And The Scots Reward Is?

Discussion in 'Lounge' started by bradders, Oct 9, 2014.

  1. I reckon that if you want to go looking for tax, the best place to look for it is in taxing corporate profits properly. Of course, that will mean some sort of harmonisation with the rest of the EU for a start. But if the EU can't fix that, what's the point of it?
    Apple has something like £100 billion salted away in Ireland. It gets richer to the tune of about £12 billion every 3 months. It doesn't distribute this cash to shareholders, or pay any tax on it.
    The multinational I worked for had several brands registered in different countries (despite being a UK company) to avoid tax. And then of course there are Starbucks and Amazon, but these are just high-profile companies that you hear of.
    As the world becomes increasingly corporatist, the corporations make more and more money, but they pay less and less tax.
    It's a bit of a joke. The people working for the corporations get poorer and poorer whilst the top managers (a handful of the workforce) get richer and richer.
    If you want to look for inequality, it's a good place to start. You could then tax the workforce less and still finance your economy.

    Oh, hold on. I know. All companies will just relocate to Singapore. Of course they will. But even then, you could tax the profits they actually realise in the UK.
     
    • Agree Agree x 2
  2. There was one other thing I wanted to say:

    In general there is very much a "glass half empty" approach on all these political discussions: The politicians are all half-wits, all civil servants are self-serving tossers, everything is a pile of poo.

    What, I wonder, do people really expect the country and life to be - utopia? How much more brilliant do you think it could reasonably be? What sort of agenda would the utopia party have?

    It seems to me that the UK has all sorts of "problems" that politicians are unlikely to ever be able to solve. The climate is not great. The place is overcrowded. Most of the towns look rubbish, because they are the consequence of rapid building of cheap crap in the industrial revolution, and the necessity of building more cheap crap to create instant housing after the Second World War. Cue a lot of naff living environments.

    Consumers can complain they don't have enough money and are too taxed, but they spend less on food now than they ever did and eat out far more. They also seem to work harder - just to afford more Chinese goods they don't really need. If they are obese, it's because ultimately, they choose to be. Politics aren't ever really going to change things. If the roads are clogged, it's because people choose to travel by car, or voted for parties that weren't very interested in rail. The way things are is the aggregate of how people choose them to be.

    To be honest, I didn't like many of those choices, so I left. When I started to spend half my time back in London, I found that actually, the only person I met who was really uncomfortable with how things were was me. So I declined to return permanently. Many things had got better since I left, but some things were worse as far as I was concerned, and most hadn't really changed and almost certainly wouldn't.
     
  3. All perfectly true Glidd but where does that leave us?
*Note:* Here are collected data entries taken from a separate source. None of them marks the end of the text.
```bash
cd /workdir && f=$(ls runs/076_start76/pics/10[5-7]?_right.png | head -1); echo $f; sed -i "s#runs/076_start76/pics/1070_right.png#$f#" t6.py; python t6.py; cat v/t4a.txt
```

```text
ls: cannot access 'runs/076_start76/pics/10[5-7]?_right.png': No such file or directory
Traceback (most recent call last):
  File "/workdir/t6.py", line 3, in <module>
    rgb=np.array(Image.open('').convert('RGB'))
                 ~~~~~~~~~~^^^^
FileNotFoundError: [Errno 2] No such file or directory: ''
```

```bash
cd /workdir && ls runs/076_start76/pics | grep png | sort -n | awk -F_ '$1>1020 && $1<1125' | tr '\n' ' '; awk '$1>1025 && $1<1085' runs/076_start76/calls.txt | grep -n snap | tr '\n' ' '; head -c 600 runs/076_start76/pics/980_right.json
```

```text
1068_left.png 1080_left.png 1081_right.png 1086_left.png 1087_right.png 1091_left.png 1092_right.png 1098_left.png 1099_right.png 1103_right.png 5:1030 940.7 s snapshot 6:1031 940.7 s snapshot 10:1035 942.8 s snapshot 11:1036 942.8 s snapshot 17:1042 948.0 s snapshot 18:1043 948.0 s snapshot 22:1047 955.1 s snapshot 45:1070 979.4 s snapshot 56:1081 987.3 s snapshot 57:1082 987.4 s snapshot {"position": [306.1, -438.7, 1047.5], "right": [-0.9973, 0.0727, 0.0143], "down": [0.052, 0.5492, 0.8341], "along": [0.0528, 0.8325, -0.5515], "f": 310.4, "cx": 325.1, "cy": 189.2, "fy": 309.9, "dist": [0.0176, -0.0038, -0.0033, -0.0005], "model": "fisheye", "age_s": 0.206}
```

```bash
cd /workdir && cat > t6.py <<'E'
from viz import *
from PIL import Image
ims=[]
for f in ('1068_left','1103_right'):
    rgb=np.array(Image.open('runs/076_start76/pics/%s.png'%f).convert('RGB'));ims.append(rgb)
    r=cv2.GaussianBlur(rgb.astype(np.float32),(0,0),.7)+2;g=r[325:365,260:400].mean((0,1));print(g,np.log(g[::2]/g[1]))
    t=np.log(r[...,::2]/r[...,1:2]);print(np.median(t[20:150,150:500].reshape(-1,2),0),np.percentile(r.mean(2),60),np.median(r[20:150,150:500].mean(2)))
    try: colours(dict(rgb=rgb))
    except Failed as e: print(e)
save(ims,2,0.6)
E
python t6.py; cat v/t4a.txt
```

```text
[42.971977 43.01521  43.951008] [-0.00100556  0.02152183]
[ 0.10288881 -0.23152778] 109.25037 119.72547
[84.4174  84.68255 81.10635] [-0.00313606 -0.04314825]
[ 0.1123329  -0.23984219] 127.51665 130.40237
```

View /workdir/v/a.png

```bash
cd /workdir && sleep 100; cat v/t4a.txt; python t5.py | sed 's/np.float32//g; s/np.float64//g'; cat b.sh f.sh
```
Admit defeat, drop your head and shuffle along accepting everything as it is or sell up and leave? A somewhat bleak choice.
    When my 90 year old mother is no longer in this world I almost certainly will leave, but in the meantime I feel I have not only a right but a duty to question and hold to account those who make the laws we must live under and who spend the money which we are forced to hand to them under pain of imprisonment.
    And of course, a lot of people can't leave. They have neither the means to leave nor anywhere to go. They have a right to complain if they feel badly governed even if they have no ready solutions. You solve problems first by accepting they exist and then by talking about how to put them right. And as Utopia is an unobtainable ideal, you have to keep on doing it.
     
  4. I think we first have to realise what sort of world / country we live in,, this is not a labour v conservative issue, it is a global haves and have nots,, until we realise this then nothing will change, even if we did I doubt that we could change anything,, the army will maintain the status quo
     
  5. UKIP are not a fully developed party and have few policies.

    Yes, Douglas Carswell does talk a lot of sense.
     
  6. one thing for sure " the scots reward " will never be a ukip party in Scotland...
     
  7. Each successive generation has taken out more than it has put in thereby passing on an ever larger debt to the next generation.
     
  8. Which is exactly why it won't happen. Let's just stick our heads in the sand and pretend we can tax, borrow and spend our way to Utopia.
     
  9. Proportional representation is a total disaster, yet another reason why I left NZ after they introduced it there, you end up with no clear cut winner, no direction and minor parties having a disproportionate amount of influence over running the country
     
  10. It is certainly easier to identify problems than find solutions but identifying the problem is a necessary first step.

    I have never liked the glass half empty / half full analogy, I prefer to think that the glass is at the 50% level IMHO.

    Hopefully we can all muddle through and live to a ripe, healthy, old age. It has worked so far. But then past performance is no guarantee of future performance, as they have been saying since the times of Ancient Greece.
     
  11. all i am reading here is arguments for independence. funny that. i argue on another thread small is beautiful, but i think that is the gist i am getting here. crazy talk.
    i say let Ukip run riot down your way it will only help advance the cause.
     
  12. I think the point I was trying to make is that in the UK, maybe the glass is 70% or 80% full.
    That's not to say it couldn't be fuller, but the UK likes its island mentality. It doesn't want to look elsewhere for ideas and ways of doing things, unless it's to the USA - and most of us know how bizarre and suboptimal life is like over there.
     
  13. do you think history or location influences your political persuasion? not much immigration problems up our way so no need to vote ukip or tory. although i do have glen coe and all the history that goes with it next to me and lots of good history surrounding the 45 and james of the glen in me back garden. might be sending me pro inde you know what.
     
  14. That is true but first-past the-post is also unrepresentative when what was once a two horse race becomes a crowded field. Either Labour or the Conservatives can form governments on barely 40 % of the vote which leaves 60% of the electorate unrepresented. And even then the outcome is likely to be decided by a tiny proportion of voters in key marginals for whom policy will be devised by focus groups. And so government is reduced to a marketing exercise with policy driven by market research not conviction.
    If voters do not elect a single party to government with a clear majority there will be coalition anyway; either that or paralysis. At least with PR the voters choose their rag-tag government rather than politicians appointing themselves to office from the loser's enclosure.
     
  15. Fookin el = first 'new' Scottish Tax announced on TV = 10% purchase tax on all properties over £250,000! Anything over £130,000 that is - so a £12,000 tax bill on a £250K house (£12K) and £22K on a £350,000 house. Well done :Wideyed:
     
  16. Can you capitalise this tax in the UK, or do you need it in cash instead of having it added to your mortgage?
     
  17. Sorry, I don't understand Scottish :Wideyed:
     
  18. obviously !!!!!
     
  19. I will have to get an interpreter :p
     
  20. I think he means will HMRC require you to pay your fee for owning private property with a cheque on the 31st on January or will you be able to add it to your existing mortgage debt.